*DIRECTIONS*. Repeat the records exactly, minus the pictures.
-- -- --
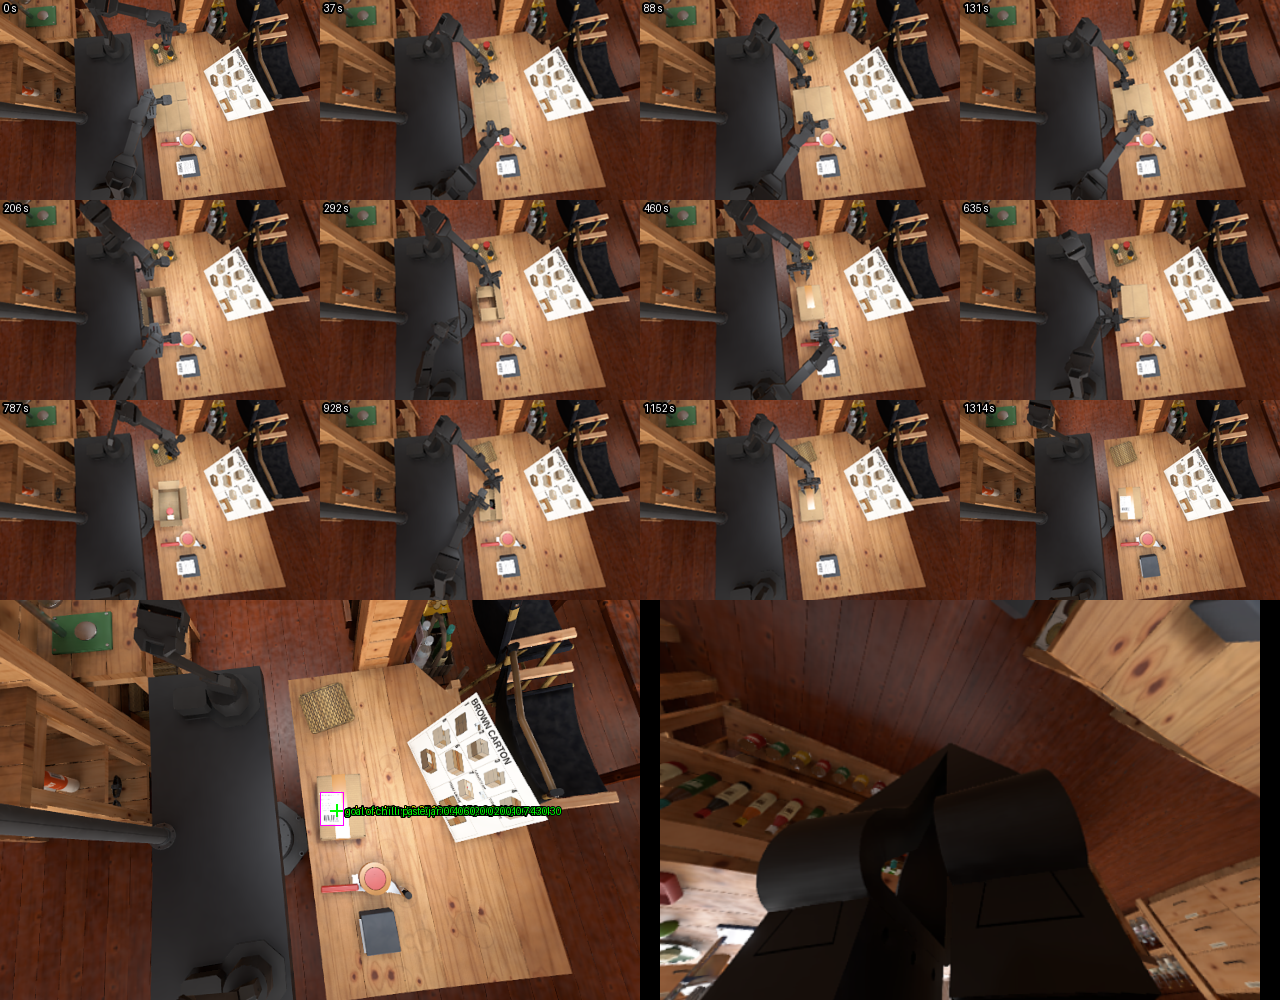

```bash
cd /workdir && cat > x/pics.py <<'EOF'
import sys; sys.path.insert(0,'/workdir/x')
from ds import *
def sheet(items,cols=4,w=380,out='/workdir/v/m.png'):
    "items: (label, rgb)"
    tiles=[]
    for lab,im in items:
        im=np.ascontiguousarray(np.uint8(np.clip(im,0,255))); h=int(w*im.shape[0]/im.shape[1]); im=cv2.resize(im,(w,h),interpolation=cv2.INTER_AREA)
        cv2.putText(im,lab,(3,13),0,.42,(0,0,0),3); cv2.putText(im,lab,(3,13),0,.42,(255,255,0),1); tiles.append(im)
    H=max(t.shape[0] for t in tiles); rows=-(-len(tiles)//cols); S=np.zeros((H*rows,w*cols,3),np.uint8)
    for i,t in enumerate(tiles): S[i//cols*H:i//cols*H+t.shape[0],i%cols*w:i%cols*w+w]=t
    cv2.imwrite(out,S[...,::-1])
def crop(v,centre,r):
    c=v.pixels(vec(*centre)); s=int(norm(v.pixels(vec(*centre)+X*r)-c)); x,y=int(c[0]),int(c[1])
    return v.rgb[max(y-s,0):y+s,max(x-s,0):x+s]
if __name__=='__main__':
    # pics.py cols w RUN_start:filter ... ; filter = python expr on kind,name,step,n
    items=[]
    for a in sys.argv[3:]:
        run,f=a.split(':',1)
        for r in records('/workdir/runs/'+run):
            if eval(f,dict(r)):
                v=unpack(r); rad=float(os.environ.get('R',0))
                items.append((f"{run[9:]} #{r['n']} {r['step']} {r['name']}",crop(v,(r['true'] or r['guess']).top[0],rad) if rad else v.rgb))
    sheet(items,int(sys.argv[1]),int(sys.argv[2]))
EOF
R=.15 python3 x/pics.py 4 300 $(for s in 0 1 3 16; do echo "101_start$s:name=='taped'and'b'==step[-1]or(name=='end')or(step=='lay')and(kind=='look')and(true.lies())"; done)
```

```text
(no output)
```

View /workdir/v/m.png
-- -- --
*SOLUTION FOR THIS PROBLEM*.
```bash
cd /workdir && cat > x/pics.py <<'EOF'
import sys; sys.path.insert(0,'/workdir/x')
from ds import *
def sheet(items,cols=4,w=380,out='/workdir/v/m.png'):
    "items: (label, rgb)"
    tiles=[]
    for lab,im in items:
        im=np.ascontiguousarray(np.uint8(np.clip(im,0,255))); h=int(w*im.shape[0]/im.shape[1]); im=cv2.resize(im,(w,h),interpolation=cv2.INTER_AREA)
        cv2.putText(im,lab,(3,13),0,.42,(0,0,0),3); cv2.putText(im,lab,(3,13),0,.42,(255,255,0),1); tiles.append(im)
    H=max(t.shape[0] for t in tiles); rows=-(-len(tiles)//cols); S=np.zeros((H*rows,w*cols,3),np.uint8)
    for i,t in enumerate(tiles): S[i//cols*H:i//cols*H+t.shape[0],i%cols*w:i%cols*w+w]=t
    cv2.imwrite(out,S[...,::-1])
def crop(v,centre,r):
    c=v.pixels(vec(*centre)); s=int(norm(v.pixels(vec(*centre)+X*r)-c)); x,y=int(c[0]),int(c[1])
    return v.rgb[max(y-s,0):y+s,max(x-s,0):x+s]
if __name__=='__main__':
    # pics.py cols w RUN_start:filter ... ; filter = python expr on kind,name,step,n
    items=[]
    for a in sys.argv[3:]:
        run,f=a.split(':',1)
        for r in records('/workdir/runs/'+run):
            if eval(f,dict(r)):
                v=unpack(r); rad=float(os.environ.get('R',0))
                items.append((f"{run[9:]} #{r['n']} {r['step']} {r['name']}",crop(v,(r['true'] or r['guess']).top[0],rad) if rad else v.rgb))
    sheet(items,int(sys.argv[1]),int(sys.argv[2]))
EOF
R=.15 python3 x/pics.py 4 300 $(for s in 0 1 3 16; do echo "101_start$s:name=='taped'and'b'==step[-1]or(name=='end')or(step=='lay')and(kind=='look')and(true.lies())"; done)
```

```text
(no output)
```

View /workdir/v/m.png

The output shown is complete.